A tale of two boys: One became a serial killer

This is a tale of two boys. Their stories were different, but both marked by a lot of tragedy. They were from totally different places, but were similar in age -- one being just a year or two older than the other. 

Their stories converged at a home for boys in the inner city of Detroit, where their stays overlapped. And amid the hundreds of boys staying at this very large facility, these two boys met. One -- the older boy -- got the better of the other, assaulting him multiple times, which then culminated in a more violent encounter. The younger boy was badly injured and moved out of the home. So they split and went their separate ways, having no idea what kinds of things life had in store for them. Their pathways to the home for boys were rocky, troubled, with painful childhood circumstances. And their pathways from the home for boys, the same. Ugly. Filled with bad things.

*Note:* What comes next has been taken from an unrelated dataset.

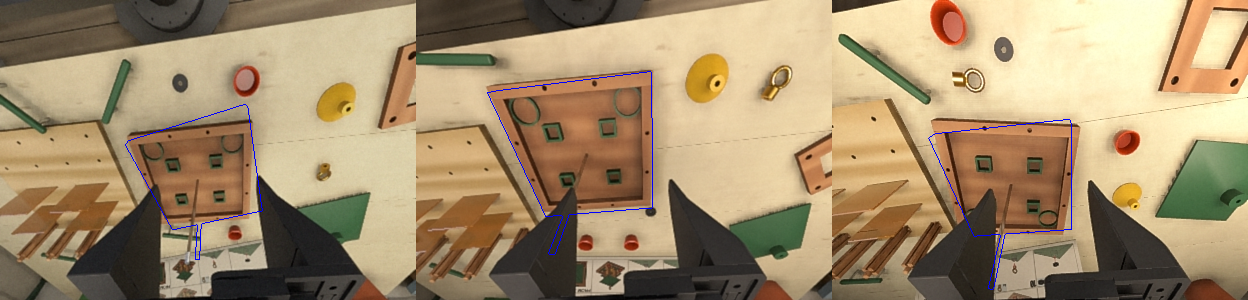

A postcard of the St. Francis Home for Boys, where Ben and Michael met in the 1970s.
Photo from Flickr account Don...The UpNorth Memories Guy... Harrison, used unaltered under license Attribution NonCommercial-NoDerivs 2.0 Generic (CC BY-NC-ND 2.0).

One of those boys -- again, the older -- would go on in adulthood to kill 11 women along Detroit's historic Woodward Avenue and assault at least two others who survived. He was Benjamin Atkins, known on the street as Tony. And the other boy, Michael, whom he had assaulted, as well, during their stay at the home for boys (and Michael may have been Atkins' very first assault victim), had his own troubles. This younger boy did not go on to take human life -- never would actually cross that line -- but his anger would get him into a lot of trouble. He spent 23 years behind bars of some sort, in places he didn't want to be, restrained, penned in, counseled at times, punished at others. It started with other placement facilities before and after the home where he had met Atkins. Some were nicer than others. Then assaults at a very young age (10-12 years old) earned him stays in actual penitentiaries with cinder block walls, steel beds with thin mattresses, bleak food on a metal tray, and really rough fellow inmates -- again, even at a young age. And it just went on from there.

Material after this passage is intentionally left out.